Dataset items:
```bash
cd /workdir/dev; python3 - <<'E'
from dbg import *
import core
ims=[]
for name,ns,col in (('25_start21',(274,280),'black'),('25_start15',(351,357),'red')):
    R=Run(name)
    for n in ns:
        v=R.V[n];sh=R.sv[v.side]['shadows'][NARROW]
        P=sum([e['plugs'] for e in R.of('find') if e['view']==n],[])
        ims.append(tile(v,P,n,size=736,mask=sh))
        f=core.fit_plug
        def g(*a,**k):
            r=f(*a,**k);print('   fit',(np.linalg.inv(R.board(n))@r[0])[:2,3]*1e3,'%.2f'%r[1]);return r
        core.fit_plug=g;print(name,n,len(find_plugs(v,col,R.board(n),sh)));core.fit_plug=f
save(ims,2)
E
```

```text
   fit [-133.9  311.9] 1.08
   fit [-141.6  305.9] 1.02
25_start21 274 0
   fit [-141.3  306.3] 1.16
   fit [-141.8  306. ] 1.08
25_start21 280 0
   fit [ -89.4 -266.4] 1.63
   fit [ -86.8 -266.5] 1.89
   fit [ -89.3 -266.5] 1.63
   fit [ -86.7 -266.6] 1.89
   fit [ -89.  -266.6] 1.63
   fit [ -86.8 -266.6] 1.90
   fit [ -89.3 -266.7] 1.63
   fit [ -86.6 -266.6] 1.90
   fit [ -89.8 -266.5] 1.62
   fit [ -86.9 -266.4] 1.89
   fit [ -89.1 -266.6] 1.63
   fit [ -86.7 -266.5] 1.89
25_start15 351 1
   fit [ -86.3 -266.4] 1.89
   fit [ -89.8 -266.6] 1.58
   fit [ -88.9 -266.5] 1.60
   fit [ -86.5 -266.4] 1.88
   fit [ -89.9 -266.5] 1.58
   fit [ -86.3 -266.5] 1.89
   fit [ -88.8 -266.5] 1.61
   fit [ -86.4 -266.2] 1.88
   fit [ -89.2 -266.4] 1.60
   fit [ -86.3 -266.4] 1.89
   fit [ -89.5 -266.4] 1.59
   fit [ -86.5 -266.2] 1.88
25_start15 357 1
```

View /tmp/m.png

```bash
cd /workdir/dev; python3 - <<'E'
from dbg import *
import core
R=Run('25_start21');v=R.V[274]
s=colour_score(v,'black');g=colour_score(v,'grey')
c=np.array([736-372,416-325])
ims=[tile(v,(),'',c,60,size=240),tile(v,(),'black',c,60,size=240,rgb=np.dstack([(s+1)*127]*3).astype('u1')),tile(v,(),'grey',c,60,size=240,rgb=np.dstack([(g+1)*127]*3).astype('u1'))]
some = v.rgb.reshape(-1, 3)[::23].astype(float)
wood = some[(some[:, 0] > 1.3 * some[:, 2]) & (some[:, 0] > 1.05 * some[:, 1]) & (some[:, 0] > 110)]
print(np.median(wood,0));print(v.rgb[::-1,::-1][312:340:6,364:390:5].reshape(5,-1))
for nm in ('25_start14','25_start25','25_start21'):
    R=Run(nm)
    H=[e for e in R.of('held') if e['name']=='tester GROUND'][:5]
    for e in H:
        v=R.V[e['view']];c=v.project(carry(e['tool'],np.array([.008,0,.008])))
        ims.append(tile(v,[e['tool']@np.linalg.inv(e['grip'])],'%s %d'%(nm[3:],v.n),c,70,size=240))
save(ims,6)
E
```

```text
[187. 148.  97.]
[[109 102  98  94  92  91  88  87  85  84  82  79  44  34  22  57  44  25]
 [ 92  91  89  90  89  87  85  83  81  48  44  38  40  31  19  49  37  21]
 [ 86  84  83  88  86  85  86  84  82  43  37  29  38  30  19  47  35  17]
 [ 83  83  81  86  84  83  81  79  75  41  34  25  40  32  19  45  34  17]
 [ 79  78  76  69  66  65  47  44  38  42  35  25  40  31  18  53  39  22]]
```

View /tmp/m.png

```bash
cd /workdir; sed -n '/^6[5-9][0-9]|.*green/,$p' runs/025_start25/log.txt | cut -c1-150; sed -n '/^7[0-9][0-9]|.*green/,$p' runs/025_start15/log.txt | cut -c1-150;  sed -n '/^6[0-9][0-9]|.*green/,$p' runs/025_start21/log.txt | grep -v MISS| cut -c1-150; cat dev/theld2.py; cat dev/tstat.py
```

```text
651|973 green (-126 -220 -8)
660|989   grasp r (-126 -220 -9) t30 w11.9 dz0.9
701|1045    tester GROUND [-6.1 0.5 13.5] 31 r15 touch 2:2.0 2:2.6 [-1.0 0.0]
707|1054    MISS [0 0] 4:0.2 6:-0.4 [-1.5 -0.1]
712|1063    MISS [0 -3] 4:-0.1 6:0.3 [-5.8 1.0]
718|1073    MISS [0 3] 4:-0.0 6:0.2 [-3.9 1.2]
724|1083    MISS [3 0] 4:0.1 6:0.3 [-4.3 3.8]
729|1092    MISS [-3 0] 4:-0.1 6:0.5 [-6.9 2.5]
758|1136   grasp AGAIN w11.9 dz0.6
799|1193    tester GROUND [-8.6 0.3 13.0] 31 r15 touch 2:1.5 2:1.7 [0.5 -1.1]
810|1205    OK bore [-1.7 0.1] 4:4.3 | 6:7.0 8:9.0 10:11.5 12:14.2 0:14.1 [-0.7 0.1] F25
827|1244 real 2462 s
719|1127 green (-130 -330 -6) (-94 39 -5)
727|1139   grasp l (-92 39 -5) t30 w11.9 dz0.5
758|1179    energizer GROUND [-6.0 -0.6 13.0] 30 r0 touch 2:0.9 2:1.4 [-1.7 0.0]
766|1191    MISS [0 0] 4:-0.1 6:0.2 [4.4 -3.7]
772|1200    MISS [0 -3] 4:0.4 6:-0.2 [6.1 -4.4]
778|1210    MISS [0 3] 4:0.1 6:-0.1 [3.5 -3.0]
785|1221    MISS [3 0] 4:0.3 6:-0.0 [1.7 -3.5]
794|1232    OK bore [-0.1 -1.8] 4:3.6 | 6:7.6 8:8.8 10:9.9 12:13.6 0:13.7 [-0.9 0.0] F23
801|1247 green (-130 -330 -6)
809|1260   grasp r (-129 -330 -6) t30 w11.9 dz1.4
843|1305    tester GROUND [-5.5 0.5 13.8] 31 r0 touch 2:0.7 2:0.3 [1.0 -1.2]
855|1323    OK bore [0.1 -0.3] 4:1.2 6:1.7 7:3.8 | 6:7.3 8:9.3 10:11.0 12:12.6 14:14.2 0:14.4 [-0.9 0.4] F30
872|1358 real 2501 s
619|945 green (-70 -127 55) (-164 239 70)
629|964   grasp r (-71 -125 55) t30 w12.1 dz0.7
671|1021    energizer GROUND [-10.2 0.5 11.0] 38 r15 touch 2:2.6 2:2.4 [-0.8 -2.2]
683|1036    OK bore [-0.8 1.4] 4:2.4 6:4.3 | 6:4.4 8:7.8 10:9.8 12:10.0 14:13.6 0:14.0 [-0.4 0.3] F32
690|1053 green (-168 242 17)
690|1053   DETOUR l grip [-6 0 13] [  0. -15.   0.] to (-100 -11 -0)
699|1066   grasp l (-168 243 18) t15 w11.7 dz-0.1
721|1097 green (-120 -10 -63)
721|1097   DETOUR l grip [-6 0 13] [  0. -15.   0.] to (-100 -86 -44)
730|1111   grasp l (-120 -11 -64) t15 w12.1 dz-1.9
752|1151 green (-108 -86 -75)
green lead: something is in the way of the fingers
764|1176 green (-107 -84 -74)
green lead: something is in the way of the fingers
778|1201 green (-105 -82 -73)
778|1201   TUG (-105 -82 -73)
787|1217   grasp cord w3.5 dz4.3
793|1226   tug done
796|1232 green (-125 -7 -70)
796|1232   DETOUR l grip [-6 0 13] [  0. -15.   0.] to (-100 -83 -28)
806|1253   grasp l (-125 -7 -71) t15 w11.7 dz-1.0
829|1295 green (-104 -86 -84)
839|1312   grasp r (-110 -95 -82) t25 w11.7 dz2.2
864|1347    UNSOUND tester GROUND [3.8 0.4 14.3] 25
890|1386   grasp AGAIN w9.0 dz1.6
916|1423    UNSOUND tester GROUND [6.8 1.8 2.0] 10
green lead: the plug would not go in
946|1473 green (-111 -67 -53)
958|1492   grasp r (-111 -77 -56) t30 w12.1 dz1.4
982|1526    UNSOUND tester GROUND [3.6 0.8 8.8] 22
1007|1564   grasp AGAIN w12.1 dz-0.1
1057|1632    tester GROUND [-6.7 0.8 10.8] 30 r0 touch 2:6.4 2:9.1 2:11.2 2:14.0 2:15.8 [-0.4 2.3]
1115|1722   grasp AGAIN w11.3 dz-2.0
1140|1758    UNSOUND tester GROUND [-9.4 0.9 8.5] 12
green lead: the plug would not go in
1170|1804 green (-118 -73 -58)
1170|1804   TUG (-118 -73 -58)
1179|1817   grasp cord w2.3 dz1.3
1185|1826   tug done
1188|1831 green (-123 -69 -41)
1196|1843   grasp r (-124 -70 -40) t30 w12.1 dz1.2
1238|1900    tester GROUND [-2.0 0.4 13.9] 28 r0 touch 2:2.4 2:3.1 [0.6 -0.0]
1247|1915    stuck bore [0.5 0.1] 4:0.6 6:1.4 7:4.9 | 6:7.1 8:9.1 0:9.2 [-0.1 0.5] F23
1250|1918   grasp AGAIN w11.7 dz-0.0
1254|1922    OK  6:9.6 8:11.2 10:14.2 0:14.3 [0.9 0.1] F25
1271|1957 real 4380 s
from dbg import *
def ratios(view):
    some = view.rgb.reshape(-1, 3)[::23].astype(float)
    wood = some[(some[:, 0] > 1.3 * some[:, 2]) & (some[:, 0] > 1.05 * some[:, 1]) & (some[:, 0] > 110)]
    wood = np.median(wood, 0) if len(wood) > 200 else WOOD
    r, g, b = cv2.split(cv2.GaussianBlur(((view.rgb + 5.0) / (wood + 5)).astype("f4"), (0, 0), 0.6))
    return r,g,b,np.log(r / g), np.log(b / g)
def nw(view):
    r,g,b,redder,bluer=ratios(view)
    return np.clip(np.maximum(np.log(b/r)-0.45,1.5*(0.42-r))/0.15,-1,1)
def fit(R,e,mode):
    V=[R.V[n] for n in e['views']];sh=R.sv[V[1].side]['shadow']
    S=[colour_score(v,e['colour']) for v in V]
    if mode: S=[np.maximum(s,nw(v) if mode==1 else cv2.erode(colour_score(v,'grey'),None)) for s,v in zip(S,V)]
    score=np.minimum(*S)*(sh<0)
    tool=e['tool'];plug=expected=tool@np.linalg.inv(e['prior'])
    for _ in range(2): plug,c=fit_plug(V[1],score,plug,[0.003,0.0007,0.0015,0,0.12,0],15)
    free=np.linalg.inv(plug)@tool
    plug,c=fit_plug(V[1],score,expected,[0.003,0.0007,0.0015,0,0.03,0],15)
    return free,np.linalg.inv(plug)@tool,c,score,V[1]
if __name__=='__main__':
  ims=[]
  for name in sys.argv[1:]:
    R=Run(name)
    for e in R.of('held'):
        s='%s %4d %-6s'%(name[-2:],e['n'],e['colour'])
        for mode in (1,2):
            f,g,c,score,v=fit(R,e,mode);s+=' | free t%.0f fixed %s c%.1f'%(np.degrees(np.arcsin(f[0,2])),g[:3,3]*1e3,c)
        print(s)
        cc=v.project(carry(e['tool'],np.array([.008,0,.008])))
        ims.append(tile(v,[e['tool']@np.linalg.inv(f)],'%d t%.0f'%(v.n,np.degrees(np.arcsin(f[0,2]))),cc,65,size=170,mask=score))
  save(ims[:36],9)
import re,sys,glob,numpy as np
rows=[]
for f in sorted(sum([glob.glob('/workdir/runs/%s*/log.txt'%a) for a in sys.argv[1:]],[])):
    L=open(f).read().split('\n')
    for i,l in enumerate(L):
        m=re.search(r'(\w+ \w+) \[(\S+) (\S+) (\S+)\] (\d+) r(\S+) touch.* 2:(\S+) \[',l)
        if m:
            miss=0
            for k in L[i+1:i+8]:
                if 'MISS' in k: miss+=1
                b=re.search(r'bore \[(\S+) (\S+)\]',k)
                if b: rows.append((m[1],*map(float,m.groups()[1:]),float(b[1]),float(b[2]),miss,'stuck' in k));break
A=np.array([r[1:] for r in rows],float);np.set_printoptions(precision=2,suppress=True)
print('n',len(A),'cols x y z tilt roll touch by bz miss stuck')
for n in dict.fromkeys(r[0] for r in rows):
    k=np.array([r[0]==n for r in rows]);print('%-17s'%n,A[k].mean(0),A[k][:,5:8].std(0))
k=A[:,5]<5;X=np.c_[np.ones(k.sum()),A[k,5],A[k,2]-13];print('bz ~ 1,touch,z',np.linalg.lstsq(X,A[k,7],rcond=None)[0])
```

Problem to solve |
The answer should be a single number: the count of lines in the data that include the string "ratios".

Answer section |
2